With every seat filled and participants spilling down the stairs, a panel on venture capital and private equity at the India Business Conference brought together "six thoroughbreds" of the industry.
The pool of "extraordinary" technical talent in India is a big plus, said Venetia Kontogouris, of Trident Capital, a thirty-five-person firm with $1.3 billion under management that invests in information and business services companies. Finding good middle managers is more of a challenge.
"I think the quality of management in India is pretty good. You just have to work hard to find it," said Ashish Dhawan, co-founder and senior managing director at ChrysCapital, a private equity fund that manages about $200 million. People's aspirations have changed, said Dhawan, with many hoping to work at large multinational corporations that come to India. The trick is in luring talent to entrepreneurial ventures.

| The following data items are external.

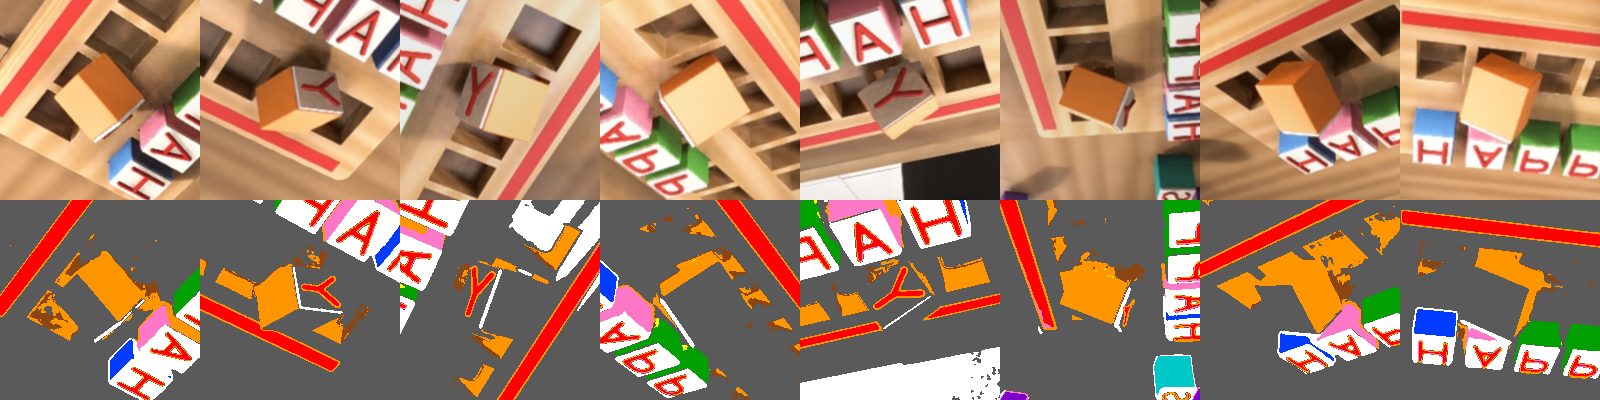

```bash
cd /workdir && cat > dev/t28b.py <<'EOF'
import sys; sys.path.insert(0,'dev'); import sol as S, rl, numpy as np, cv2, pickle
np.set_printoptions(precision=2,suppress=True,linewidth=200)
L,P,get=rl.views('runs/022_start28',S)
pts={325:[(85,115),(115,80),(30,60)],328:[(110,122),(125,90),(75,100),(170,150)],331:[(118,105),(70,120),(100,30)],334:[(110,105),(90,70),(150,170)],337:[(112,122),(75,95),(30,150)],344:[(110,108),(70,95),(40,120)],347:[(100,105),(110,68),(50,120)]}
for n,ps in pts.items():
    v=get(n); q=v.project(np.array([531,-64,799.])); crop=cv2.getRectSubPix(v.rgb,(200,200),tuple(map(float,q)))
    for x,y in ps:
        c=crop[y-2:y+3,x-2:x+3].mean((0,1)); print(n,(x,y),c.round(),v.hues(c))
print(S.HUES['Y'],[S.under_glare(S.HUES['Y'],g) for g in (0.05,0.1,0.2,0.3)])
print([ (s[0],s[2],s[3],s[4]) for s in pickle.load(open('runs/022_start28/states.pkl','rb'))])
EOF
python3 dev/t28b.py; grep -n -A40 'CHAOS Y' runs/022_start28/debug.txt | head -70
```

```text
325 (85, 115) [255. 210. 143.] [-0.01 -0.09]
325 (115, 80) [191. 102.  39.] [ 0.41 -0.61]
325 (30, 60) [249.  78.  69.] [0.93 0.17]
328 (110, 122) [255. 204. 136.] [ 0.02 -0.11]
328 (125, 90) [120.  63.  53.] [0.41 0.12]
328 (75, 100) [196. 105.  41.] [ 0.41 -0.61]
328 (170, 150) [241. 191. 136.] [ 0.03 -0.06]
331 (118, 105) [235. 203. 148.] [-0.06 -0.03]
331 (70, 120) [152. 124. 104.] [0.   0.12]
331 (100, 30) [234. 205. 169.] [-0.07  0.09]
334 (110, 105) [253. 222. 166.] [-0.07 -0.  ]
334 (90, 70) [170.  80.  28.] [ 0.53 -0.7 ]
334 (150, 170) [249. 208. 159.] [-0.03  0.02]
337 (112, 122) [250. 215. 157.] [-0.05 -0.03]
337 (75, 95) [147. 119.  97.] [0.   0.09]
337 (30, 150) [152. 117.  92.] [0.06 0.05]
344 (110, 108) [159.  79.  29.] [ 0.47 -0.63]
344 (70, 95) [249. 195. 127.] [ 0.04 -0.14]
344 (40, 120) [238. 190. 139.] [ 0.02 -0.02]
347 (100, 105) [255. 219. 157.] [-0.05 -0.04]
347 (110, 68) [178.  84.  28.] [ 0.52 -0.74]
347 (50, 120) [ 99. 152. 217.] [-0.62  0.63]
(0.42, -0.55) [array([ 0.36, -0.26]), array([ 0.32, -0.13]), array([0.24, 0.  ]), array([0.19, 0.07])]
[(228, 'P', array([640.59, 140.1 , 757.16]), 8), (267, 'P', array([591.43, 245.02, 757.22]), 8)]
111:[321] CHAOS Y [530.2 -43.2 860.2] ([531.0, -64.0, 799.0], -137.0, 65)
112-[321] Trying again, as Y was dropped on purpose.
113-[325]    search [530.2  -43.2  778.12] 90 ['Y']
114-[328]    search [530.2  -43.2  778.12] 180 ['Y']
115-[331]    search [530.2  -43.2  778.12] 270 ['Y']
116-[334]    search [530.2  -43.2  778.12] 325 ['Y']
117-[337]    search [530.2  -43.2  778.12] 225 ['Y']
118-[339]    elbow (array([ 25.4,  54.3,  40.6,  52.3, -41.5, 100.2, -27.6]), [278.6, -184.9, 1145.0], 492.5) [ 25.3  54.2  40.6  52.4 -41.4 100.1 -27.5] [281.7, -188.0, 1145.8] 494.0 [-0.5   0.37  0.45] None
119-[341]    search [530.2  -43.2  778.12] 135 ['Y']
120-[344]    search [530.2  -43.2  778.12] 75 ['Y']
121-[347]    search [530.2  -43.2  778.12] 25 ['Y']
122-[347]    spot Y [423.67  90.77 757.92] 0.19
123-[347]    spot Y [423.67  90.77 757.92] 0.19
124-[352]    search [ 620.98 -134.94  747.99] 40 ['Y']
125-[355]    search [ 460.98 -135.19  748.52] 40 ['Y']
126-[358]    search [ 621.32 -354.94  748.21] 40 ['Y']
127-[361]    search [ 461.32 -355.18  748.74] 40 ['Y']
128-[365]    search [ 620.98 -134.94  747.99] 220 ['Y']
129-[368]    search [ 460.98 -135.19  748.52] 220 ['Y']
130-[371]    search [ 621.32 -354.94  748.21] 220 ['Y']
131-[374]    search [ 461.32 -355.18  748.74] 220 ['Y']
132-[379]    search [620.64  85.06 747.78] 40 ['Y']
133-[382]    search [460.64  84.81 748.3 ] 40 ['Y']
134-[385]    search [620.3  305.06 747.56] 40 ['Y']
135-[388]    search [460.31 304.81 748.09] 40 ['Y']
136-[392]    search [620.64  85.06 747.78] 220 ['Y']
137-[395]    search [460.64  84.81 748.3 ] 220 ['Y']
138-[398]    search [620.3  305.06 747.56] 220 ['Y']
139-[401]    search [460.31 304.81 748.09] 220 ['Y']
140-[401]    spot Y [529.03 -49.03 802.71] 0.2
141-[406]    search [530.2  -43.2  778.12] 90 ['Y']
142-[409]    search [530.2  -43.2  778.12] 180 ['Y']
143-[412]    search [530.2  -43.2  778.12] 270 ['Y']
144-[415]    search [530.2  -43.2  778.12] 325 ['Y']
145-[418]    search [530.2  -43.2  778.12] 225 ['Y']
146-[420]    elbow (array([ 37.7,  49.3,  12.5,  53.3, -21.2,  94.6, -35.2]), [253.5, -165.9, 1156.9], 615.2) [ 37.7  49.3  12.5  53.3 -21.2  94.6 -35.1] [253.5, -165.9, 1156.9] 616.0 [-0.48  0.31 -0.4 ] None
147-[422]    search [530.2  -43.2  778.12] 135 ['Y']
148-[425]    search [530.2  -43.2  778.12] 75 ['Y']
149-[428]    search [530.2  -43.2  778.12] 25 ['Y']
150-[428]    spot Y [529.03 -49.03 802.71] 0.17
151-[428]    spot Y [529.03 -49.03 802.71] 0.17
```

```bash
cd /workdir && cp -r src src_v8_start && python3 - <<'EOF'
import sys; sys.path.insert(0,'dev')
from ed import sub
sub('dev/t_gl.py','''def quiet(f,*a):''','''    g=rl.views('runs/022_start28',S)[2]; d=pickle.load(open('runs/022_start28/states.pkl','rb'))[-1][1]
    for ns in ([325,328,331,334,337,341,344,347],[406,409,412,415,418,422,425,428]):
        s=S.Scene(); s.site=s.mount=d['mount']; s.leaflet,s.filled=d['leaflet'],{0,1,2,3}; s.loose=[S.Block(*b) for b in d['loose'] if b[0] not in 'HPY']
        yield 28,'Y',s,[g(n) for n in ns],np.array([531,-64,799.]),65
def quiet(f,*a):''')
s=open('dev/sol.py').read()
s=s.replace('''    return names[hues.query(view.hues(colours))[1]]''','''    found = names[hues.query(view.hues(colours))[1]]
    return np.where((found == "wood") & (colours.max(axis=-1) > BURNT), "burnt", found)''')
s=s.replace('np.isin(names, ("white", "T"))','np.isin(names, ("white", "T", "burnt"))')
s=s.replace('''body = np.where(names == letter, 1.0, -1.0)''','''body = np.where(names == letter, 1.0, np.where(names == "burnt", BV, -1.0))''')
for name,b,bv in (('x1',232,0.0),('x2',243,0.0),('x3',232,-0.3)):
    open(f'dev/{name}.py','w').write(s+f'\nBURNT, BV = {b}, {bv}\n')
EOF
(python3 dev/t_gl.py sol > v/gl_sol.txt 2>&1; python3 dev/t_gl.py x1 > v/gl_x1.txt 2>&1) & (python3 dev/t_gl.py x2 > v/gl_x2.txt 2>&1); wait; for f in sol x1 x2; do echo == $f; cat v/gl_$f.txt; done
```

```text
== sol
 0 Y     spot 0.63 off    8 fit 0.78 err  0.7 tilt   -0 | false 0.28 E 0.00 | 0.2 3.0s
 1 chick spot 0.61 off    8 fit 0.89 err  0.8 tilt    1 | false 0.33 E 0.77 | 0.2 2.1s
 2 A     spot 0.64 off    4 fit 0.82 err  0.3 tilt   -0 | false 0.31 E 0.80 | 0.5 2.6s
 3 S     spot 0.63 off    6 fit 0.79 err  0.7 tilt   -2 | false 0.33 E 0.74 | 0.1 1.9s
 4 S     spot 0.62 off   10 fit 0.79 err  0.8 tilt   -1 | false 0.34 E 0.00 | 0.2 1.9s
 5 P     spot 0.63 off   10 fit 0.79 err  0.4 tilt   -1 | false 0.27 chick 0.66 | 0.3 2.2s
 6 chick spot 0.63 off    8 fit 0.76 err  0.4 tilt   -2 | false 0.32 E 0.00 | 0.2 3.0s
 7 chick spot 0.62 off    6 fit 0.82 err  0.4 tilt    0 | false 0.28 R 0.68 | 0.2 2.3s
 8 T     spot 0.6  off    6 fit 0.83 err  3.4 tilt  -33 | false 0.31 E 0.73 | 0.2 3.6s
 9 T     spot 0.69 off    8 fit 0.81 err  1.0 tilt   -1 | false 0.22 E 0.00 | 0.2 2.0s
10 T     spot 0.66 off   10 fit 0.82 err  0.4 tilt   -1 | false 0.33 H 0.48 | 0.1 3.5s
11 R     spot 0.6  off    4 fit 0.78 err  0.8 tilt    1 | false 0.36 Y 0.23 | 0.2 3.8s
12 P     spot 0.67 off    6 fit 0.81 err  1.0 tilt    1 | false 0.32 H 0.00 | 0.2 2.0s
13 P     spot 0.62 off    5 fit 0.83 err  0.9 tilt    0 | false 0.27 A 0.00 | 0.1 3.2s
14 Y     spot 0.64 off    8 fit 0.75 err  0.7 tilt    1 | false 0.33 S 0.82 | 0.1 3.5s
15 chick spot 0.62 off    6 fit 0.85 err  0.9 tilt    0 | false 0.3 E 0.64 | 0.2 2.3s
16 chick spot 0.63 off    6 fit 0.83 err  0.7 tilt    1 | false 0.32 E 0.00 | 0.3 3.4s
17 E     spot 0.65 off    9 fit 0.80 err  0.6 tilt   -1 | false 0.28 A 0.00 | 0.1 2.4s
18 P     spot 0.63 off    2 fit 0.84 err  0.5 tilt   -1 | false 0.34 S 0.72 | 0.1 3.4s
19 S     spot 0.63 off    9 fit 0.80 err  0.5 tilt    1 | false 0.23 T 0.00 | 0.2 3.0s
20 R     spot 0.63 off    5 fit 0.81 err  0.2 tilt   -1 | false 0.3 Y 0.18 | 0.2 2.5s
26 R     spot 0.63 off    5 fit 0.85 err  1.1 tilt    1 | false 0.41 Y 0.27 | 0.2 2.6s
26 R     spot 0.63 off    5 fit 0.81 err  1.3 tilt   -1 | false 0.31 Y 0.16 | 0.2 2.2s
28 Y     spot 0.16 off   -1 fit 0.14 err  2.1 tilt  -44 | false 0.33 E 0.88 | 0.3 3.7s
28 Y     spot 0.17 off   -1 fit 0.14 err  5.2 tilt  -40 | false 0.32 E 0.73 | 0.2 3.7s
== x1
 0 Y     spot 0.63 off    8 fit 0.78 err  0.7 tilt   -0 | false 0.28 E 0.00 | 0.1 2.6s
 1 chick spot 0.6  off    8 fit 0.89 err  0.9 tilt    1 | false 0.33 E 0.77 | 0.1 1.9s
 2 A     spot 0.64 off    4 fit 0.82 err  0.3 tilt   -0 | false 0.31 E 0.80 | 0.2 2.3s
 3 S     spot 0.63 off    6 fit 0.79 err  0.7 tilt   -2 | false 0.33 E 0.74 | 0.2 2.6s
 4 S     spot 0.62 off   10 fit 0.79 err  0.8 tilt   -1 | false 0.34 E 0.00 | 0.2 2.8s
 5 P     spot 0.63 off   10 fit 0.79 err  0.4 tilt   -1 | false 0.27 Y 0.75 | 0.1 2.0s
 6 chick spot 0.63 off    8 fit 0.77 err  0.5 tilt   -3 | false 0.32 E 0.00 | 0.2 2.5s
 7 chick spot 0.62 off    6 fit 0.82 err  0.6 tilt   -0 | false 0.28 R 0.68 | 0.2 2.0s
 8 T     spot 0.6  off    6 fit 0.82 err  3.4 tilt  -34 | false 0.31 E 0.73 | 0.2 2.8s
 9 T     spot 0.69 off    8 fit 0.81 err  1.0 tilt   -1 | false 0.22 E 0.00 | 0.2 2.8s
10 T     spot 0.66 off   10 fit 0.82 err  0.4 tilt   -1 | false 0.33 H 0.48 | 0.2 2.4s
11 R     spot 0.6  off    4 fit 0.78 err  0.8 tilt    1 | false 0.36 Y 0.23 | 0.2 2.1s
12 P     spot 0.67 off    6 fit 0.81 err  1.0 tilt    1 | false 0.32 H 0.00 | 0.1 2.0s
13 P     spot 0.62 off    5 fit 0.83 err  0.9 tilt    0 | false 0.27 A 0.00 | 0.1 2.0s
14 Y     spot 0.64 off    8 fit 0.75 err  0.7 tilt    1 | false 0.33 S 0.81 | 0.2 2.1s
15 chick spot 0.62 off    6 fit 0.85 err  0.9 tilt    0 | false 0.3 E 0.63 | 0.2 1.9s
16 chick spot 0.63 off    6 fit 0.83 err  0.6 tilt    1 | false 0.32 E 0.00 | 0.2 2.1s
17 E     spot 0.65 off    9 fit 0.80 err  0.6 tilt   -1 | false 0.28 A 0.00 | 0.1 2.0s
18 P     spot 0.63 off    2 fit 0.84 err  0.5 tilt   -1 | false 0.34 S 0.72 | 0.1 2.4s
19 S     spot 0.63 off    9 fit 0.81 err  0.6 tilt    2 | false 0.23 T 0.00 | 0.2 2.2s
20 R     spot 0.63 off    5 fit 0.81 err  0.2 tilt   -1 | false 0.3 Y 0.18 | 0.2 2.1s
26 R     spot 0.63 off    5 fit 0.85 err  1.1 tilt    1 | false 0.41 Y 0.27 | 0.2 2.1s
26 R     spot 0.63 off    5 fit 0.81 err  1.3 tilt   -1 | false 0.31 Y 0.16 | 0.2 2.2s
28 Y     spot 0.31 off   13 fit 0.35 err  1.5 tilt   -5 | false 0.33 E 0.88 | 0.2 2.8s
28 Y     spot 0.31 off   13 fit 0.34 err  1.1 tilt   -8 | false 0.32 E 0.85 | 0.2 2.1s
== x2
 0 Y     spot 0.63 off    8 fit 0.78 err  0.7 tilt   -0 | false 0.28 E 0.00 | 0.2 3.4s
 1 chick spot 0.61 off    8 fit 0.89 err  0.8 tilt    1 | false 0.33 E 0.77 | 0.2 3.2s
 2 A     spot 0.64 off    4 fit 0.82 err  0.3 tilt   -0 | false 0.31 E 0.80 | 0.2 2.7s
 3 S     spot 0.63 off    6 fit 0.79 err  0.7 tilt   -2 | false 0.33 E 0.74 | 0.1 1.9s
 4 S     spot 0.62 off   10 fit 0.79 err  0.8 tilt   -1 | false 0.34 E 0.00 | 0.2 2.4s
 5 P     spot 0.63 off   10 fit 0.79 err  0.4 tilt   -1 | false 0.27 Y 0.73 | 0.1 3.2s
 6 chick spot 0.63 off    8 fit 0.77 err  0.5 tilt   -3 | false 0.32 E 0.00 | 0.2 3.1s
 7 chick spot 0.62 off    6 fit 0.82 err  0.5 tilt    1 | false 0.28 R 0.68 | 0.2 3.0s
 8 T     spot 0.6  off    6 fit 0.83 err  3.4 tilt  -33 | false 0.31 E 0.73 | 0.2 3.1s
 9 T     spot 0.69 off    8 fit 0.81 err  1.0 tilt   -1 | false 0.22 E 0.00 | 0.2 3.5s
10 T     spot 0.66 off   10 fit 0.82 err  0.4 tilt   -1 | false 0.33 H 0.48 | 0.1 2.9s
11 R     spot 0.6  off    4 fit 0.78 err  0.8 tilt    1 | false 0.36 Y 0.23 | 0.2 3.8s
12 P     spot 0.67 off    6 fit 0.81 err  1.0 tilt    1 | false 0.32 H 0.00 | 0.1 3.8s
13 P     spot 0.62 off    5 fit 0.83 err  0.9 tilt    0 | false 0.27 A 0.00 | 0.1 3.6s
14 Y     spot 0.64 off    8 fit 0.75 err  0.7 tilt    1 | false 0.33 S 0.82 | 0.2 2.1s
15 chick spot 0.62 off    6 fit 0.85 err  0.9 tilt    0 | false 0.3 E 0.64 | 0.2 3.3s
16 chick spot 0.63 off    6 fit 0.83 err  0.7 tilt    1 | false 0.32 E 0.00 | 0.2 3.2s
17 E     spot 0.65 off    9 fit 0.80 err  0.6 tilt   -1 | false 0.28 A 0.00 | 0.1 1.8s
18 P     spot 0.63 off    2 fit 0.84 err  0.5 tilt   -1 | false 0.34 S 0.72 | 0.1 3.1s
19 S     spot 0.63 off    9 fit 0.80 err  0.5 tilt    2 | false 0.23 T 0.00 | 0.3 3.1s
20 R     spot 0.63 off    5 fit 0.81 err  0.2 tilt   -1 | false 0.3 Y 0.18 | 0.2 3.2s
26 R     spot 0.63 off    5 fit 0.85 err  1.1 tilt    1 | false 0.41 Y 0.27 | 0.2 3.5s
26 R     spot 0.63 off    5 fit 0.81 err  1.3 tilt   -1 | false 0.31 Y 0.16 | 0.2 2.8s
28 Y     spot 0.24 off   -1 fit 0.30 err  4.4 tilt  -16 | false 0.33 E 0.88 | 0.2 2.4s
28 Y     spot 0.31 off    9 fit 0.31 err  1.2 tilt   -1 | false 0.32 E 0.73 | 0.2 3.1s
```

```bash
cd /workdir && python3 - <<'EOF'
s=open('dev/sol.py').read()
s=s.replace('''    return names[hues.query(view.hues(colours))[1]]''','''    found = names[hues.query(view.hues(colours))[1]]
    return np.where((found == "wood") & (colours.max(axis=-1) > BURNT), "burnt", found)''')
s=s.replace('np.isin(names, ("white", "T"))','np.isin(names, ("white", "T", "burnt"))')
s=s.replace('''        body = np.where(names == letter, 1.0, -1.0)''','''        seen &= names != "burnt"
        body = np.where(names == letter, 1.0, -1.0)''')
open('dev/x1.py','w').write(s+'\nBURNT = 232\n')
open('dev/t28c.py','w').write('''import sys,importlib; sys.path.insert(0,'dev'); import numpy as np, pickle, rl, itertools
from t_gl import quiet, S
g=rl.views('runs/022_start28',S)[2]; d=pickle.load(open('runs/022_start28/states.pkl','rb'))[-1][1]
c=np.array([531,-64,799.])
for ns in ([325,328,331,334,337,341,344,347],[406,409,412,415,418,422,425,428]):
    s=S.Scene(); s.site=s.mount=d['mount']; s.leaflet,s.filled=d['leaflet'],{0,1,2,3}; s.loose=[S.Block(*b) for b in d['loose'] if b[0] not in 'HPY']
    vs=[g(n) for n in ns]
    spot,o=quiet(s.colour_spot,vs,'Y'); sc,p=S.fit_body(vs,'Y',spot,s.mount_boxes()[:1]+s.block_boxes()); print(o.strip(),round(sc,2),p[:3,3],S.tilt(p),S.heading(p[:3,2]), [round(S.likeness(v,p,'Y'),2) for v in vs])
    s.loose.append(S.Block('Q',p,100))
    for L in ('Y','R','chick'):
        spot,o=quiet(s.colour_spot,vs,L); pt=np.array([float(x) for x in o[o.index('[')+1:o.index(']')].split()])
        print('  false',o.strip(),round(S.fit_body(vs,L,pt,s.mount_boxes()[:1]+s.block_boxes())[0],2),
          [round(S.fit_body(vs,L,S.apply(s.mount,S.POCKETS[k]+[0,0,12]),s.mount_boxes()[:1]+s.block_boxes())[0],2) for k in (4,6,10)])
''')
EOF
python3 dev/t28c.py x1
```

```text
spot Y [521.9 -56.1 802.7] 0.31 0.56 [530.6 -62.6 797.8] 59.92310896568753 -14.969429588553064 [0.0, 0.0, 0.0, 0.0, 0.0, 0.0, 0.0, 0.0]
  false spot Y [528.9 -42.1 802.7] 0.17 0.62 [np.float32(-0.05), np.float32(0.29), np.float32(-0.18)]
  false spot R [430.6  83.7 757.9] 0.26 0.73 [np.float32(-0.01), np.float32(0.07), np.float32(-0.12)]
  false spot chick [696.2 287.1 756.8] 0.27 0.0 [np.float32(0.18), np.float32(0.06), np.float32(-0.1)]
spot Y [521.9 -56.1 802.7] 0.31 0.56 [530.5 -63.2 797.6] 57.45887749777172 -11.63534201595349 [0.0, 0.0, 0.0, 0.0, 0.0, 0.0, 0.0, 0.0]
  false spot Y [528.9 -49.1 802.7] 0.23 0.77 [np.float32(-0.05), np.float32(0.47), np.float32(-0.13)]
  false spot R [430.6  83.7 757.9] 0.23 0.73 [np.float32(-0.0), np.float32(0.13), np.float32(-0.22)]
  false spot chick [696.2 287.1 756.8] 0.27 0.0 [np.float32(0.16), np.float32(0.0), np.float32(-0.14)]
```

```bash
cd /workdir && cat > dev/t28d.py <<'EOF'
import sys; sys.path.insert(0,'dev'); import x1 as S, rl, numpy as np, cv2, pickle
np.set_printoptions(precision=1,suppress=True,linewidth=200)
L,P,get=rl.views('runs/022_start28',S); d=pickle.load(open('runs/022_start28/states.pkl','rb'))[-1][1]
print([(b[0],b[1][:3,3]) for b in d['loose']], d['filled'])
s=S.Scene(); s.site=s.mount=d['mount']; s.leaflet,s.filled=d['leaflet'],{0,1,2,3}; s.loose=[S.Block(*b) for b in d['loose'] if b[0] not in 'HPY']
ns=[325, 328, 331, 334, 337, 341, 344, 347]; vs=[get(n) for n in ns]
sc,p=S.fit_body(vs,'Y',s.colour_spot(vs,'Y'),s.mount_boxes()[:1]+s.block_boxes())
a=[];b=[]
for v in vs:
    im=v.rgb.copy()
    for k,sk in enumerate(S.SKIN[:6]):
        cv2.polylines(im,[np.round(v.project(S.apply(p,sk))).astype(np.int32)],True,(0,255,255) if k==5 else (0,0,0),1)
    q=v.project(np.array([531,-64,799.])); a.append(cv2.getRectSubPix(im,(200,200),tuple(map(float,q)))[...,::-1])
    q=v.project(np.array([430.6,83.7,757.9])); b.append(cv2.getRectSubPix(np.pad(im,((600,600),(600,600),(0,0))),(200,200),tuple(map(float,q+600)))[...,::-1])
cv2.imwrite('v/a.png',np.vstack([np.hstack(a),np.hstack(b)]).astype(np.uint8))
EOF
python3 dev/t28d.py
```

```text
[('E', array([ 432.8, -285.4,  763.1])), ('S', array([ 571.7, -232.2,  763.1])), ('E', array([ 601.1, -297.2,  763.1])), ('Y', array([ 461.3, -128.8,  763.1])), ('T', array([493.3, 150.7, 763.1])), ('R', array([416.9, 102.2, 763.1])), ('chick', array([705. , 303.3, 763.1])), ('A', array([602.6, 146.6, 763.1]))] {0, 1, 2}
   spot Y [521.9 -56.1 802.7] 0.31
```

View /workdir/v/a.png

Ramanan Raghavendran, a senior partner at TH Lee Putnam Ventures, leads his firm's investment activities in business process outsourcing (BPO) and software. "India is a standard now," he said. "If you're starting a technology company of some size and don't have an India strategy, you're not likely to survive long."
True, but in the coming years, investors will look beyond India as a place to create value through labor arbitrage, said Navin Chaddha, of Mobius Venture Capital, a firm focused on technology companies and services with $2.25 billion under management. "Investors will begin to use the labor pool available in India to create real value arbitrageto tap markets they couldn't have tapped before," he said.
"The labor pool is getting more sophisticated," agreed Mintoo Bhandari (HBS MBA '92), of the View Group, an international private equity firm with offices in Boston and India. People are beginning to understand how the game is played globally.
"It's about enlarging the pie, not just slicing up what's already there," he said.
Watch out for wolves
The structure of private equity in India is the same as it is in the United States, with most funds coming from outside of India, said Ashish Dhawan. Banks don't want to enter the space just yet and most insurance companies have their money in government bonds. Accepting money from large family businesses is problematic because they tend to interfere.
Investing in India, however, requires some thought in terms of a company's structuring and the legal environment in which it operates. "Our general preference is to have corporate governance outside of India through offshore vehicles," said Bhandari. "That allows contracts to be set up exactly as they would be in an American private equity environment."
Our general preference is to have corporate governance outside of India through offshore vehicles. |
Mintoo Bhandari, View Group |
The best cases to learn from are failures, said panel moderator Robert Higgins (HBS MBA '70), a founder and managing partner at Highland Capital Partners and a senior lecturer at Harvard Business School. What can go wrong? What are some of the disaster scenarios?
"Disasters are generic to the VC business," said Raghavendran. "If you pick the wrong entrepreneur, they'll failit doesn't matter where they are. If you pick the right entrepreneur, they figure out how to survive. That's a global issue. It's not specific to India."
A downside specific to India is its corporate governance, which is generally poor, said Dhawan. "There are lots of wolves in sheep's clothing," he cautioned. "People never learn to be honest if they've been dishonest for forty or fifty years."
Beware resume inflation, added Jonathan Guerster, a managing director at Offshore VIEW who has extensive experience in start-ups. Operating managers who oversee thousands of people and move from place to place to build their resume are not always the best people to build value in an entrepreneurial setting.
The next big deal
Software portability means that offshoring will continue to be a big opportunity, with companies moving software services and customer interactions offshore, continued Guerster.
Chadda said that his firm would be focusing on cross-border deals in the software and BPO sectors involving U.S. companies with Indian subsidiaries that build scalable operations around low-end transactions in health care, financial services, and life science services.
"I think the next big opportunity is to find the new sectors where you can take an Indian business global," said Dhawan. Asian Paints, for example, is swiftly becoming one of the largest paint companies in the world. "They have proven that they can crush the international competition," he said.
Raghavendran counseled the audience of largely Indian nationals to look beyond the established BPO model and think of companies like Asian Paints as the most exciting new category of opportunity: "businesses coming out of India that may go off and conquer the world."
The student-run conference was organized by the South Asian Business Association (SABA) at Harvard Business School.